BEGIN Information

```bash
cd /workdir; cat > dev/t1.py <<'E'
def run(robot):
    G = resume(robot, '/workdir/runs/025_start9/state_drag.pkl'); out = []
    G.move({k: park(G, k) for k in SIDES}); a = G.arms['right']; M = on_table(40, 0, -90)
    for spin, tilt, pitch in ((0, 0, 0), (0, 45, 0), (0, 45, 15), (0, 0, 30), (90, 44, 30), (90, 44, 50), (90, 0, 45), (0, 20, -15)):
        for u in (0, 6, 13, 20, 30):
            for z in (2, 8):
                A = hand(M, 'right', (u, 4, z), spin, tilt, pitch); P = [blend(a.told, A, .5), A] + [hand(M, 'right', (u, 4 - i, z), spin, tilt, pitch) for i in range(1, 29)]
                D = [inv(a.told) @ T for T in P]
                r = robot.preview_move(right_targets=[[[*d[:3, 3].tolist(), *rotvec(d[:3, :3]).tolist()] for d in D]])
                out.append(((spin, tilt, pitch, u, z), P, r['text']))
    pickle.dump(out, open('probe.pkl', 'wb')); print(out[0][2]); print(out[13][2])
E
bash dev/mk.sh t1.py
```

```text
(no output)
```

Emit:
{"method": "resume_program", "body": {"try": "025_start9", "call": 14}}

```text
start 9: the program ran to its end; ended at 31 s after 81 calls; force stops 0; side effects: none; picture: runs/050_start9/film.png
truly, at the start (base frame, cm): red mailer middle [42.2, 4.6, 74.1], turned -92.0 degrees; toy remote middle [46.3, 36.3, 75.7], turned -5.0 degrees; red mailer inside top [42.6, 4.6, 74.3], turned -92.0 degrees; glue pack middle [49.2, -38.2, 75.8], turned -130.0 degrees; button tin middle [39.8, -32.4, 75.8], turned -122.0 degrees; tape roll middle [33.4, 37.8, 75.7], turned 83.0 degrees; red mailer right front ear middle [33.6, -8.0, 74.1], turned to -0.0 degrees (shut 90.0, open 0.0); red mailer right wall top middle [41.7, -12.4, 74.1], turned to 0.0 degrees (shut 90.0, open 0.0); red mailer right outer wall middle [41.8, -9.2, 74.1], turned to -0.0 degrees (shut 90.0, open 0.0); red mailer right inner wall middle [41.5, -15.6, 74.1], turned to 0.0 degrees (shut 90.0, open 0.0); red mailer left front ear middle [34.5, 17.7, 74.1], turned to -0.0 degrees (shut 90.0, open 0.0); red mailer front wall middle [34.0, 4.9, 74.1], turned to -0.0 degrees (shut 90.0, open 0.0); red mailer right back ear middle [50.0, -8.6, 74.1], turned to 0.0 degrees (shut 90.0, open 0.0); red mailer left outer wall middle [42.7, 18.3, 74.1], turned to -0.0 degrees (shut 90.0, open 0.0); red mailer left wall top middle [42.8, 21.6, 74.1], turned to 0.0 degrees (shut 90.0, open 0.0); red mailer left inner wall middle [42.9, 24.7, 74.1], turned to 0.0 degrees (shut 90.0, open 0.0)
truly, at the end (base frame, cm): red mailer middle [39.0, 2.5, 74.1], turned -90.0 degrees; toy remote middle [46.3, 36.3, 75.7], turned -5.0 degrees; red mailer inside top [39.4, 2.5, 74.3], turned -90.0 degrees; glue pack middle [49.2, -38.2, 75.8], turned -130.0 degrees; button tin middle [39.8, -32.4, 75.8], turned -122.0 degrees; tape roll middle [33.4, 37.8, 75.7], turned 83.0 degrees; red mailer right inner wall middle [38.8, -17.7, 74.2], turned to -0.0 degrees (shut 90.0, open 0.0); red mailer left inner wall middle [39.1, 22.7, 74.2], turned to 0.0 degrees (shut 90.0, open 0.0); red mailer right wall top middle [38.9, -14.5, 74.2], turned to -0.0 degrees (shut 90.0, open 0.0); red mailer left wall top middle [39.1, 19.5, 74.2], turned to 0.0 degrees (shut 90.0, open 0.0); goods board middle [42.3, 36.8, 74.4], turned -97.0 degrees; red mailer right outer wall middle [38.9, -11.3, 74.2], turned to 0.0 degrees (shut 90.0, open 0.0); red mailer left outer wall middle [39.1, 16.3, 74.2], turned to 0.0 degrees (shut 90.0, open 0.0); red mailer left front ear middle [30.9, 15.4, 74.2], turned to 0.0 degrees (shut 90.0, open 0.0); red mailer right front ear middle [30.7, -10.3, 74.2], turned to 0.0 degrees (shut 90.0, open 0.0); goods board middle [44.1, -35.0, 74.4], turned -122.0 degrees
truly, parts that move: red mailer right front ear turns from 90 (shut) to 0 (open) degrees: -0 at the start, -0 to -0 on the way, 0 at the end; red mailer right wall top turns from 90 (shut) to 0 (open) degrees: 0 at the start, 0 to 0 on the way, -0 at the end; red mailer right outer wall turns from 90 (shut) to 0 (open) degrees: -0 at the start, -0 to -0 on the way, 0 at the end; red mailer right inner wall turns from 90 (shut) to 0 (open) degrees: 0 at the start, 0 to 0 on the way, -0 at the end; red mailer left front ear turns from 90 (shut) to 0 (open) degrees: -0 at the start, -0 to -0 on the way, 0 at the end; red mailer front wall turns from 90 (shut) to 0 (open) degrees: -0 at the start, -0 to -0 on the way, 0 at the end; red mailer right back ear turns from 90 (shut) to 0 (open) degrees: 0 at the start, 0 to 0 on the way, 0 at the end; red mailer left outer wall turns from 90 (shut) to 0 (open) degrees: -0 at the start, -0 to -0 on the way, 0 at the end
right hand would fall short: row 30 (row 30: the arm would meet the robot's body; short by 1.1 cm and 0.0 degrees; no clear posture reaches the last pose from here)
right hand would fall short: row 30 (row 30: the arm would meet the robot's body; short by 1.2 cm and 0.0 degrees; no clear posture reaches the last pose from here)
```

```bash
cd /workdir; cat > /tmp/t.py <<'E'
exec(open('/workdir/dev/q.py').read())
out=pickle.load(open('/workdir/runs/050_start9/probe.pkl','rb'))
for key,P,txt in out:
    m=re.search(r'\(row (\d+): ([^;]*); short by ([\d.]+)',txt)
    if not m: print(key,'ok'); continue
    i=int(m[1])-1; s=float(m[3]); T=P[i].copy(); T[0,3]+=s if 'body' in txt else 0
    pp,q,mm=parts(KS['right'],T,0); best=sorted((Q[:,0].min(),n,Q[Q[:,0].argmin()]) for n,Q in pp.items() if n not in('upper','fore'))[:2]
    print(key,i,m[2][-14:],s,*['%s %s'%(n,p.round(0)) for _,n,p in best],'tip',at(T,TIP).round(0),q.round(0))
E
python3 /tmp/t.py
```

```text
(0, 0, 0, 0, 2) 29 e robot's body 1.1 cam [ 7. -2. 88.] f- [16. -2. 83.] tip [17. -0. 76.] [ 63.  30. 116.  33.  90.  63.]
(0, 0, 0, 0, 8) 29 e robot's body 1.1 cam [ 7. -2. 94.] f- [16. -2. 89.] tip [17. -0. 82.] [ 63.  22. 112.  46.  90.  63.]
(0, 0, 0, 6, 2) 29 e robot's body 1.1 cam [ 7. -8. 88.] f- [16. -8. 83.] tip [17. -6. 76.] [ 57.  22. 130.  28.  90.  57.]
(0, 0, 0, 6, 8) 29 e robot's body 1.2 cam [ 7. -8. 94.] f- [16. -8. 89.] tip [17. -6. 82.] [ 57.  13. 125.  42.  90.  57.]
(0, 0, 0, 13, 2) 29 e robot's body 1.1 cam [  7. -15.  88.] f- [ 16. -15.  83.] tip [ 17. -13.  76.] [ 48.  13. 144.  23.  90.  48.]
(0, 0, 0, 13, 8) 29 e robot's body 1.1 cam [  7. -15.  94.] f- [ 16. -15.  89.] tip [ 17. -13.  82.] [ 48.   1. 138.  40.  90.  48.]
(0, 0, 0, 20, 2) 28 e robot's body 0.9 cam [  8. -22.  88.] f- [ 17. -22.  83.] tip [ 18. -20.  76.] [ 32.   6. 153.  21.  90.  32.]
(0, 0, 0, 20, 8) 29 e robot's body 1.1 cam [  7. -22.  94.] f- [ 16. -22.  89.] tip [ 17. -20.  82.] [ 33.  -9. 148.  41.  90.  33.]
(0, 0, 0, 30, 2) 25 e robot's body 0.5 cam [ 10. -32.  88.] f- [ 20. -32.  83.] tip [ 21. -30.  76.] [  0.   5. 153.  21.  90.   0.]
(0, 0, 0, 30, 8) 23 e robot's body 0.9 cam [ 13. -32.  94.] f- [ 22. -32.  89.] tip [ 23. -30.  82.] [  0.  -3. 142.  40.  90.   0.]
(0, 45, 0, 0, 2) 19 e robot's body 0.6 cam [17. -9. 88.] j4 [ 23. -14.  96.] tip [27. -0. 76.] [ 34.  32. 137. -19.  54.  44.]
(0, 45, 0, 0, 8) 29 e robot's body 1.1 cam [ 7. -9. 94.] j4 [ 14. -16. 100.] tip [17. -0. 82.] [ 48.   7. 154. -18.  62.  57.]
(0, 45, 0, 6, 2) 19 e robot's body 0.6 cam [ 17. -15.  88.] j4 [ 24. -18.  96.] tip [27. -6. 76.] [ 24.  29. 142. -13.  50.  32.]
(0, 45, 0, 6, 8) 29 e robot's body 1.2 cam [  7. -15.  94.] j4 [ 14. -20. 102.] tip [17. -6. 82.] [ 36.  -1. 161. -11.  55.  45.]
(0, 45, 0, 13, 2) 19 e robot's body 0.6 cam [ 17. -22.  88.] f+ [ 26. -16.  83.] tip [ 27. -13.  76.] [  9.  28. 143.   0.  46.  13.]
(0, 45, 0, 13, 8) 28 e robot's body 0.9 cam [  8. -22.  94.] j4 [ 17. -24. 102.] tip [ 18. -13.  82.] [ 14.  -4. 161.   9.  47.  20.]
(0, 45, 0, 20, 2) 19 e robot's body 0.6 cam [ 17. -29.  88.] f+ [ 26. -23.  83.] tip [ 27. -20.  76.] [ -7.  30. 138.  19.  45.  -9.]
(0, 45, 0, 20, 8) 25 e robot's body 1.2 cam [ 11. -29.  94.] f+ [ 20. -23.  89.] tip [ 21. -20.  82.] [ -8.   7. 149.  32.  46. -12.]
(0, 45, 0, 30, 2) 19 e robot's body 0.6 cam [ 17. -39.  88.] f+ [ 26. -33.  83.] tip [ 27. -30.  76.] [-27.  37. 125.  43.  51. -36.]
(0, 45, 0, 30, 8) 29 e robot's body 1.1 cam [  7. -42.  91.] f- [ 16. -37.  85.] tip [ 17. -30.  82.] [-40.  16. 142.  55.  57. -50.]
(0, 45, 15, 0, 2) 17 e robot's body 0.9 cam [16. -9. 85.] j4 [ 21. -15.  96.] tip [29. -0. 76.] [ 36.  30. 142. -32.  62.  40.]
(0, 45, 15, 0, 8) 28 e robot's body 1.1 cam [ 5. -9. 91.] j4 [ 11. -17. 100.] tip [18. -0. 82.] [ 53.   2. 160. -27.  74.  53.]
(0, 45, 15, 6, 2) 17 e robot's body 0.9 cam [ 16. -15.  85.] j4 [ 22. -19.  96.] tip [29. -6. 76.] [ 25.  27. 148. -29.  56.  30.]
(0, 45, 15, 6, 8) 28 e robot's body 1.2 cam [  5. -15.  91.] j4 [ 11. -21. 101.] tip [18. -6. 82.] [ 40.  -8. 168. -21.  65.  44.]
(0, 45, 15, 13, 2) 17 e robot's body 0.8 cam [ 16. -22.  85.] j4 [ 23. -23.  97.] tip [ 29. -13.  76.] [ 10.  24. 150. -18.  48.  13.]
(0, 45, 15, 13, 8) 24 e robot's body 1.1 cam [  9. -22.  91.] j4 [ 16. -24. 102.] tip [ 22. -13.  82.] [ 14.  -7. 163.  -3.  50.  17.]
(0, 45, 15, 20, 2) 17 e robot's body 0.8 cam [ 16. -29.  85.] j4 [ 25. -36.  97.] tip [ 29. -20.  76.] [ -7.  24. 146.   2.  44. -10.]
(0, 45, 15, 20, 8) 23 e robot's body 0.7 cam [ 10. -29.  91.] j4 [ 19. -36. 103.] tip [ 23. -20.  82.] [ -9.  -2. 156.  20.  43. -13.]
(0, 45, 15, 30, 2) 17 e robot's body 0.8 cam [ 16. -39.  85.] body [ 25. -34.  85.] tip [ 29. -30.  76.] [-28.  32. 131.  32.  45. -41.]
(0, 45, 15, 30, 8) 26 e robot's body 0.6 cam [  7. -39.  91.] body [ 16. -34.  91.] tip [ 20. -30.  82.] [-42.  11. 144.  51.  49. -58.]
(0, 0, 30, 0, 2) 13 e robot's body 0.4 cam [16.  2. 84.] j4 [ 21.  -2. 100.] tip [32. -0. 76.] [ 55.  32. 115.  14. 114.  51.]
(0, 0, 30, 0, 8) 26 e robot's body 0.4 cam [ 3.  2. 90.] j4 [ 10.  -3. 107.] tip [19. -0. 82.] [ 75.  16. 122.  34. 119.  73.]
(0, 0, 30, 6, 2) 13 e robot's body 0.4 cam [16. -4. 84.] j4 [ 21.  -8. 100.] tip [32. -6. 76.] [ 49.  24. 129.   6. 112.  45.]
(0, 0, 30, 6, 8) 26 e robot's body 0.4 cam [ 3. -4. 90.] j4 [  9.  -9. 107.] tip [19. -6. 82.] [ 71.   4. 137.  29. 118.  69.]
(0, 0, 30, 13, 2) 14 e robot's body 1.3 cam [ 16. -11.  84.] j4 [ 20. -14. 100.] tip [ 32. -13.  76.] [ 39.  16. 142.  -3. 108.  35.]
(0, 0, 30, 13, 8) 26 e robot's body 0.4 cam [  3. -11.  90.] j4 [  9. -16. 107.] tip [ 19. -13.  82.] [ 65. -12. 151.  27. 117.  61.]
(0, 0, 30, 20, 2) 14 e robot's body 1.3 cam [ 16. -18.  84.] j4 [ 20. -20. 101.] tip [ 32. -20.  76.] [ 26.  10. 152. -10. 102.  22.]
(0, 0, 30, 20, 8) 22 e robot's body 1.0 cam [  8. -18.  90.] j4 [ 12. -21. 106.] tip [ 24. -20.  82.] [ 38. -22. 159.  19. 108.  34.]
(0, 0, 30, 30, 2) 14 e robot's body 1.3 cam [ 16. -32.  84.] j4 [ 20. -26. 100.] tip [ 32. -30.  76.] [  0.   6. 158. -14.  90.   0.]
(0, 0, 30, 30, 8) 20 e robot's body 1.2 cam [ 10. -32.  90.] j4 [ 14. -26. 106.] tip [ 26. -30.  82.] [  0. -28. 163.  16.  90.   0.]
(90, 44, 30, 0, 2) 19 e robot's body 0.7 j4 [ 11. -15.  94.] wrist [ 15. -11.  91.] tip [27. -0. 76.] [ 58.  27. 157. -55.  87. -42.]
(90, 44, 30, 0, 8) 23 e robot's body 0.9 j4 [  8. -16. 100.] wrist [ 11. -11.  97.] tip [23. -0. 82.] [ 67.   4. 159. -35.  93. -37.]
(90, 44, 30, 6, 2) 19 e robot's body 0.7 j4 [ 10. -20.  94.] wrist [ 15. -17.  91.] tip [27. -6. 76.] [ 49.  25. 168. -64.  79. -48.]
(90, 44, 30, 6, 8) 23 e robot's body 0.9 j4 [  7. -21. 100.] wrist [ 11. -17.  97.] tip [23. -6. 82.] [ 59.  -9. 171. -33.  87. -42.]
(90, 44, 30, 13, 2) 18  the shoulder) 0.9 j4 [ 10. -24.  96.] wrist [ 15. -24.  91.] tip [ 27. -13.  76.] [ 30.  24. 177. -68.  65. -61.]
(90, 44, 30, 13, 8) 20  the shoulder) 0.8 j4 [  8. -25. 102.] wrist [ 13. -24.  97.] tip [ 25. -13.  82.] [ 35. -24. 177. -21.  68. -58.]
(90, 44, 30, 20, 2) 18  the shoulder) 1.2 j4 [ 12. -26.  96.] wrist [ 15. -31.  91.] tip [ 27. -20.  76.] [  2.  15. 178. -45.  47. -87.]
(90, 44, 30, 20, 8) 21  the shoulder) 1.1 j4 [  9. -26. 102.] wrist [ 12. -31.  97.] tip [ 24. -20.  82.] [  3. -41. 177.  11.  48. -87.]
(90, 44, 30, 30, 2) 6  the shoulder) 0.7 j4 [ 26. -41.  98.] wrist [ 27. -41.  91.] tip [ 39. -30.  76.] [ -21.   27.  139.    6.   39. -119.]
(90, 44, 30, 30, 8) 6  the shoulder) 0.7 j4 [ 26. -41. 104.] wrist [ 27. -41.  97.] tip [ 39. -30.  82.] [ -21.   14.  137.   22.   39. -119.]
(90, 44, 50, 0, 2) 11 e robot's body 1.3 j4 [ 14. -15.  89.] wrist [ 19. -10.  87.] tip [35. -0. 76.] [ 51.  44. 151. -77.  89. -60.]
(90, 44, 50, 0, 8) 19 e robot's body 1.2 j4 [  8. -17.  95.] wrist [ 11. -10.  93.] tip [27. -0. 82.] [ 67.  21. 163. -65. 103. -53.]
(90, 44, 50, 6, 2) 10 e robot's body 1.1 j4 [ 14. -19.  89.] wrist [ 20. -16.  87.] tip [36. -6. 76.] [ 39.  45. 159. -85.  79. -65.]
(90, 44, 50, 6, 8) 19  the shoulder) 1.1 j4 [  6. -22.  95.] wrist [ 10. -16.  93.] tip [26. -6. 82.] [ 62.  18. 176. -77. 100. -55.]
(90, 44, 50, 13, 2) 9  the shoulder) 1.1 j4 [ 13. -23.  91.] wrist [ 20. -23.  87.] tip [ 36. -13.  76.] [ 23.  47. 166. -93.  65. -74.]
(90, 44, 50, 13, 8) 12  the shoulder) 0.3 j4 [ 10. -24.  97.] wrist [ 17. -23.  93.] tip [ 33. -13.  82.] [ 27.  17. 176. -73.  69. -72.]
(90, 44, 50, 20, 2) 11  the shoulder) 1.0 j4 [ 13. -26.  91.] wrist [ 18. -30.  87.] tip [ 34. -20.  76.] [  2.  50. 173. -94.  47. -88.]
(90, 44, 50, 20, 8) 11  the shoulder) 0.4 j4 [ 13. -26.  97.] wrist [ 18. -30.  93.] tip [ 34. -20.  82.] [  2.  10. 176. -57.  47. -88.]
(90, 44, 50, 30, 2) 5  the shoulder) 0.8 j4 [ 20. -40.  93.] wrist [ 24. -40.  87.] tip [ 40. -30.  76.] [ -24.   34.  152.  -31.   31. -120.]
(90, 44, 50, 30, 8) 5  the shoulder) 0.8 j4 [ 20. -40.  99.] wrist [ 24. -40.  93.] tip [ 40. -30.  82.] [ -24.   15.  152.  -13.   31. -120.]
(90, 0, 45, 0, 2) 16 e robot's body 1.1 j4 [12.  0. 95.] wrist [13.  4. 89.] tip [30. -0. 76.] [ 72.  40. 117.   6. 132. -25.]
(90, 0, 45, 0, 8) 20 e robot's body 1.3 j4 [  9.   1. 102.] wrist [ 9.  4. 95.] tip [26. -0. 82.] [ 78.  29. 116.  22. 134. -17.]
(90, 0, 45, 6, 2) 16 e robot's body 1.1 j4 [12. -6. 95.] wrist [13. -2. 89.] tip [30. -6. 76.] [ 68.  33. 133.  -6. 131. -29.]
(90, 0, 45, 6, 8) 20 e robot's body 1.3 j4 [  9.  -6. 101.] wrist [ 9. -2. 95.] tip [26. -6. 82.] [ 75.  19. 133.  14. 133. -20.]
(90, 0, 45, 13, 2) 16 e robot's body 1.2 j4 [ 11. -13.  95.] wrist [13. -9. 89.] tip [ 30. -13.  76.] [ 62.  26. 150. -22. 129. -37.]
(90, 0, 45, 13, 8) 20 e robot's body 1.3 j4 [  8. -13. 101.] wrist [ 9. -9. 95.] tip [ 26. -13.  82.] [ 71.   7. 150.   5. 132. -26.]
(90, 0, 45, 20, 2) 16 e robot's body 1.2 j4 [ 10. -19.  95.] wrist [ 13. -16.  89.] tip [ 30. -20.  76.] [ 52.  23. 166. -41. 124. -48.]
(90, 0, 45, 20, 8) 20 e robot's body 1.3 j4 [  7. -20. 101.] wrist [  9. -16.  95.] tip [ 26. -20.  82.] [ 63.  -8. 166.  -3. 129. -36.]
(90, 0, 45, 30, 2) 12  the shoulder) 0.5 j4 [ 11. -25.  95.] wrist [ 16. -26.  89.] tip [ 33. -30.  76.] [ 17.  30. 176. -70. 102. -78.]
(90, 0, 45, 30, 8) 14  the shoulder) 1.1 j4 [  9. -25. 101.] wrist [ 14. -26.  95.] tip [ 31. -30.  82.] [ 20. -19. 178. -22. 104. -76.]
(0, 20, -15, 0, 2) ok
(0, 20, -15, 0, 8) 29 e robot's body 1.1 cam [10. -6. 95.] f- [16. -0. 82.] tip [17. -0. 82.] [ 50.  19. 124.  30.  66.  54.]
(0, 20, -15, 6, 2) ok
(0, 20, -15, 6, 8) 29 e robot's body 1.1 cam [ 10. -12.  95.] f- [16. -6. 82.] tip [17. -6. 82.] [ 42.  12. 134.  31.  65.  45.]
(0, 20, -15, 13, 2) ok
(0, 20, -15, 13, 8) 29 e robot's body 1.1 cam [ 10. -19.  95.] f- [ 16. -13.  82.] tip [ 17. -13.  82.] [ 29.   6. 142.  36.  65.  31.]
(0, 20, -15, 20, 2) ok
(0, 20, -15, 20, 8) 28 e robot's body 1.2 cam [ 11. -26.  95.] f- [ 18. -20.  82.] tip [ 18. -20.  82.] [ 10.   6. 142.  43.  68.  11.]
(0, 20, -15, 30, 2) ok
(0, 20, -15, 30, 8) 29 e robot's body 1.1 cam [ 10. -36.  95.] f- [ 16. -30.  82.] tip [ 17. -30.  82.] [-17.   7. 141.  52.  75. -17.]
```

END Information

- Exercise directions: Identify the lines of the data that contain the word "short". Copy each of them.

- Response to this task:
right hand would fall short: row 30 (row 30: the arm would meet the robot's body; short by 1.1 cm and 0.0 degrees; no clear posture reaches the last pose from here)
right hand would fall short: row 30 (row 30: the arm would meet the robot's body; short by 1.2 cm and 0.0 degrees; no clear posture reaches the last pose from here)
    m=re.search(r'\(row (\d+): ([^;]*); short by ([\d.]+)',txt)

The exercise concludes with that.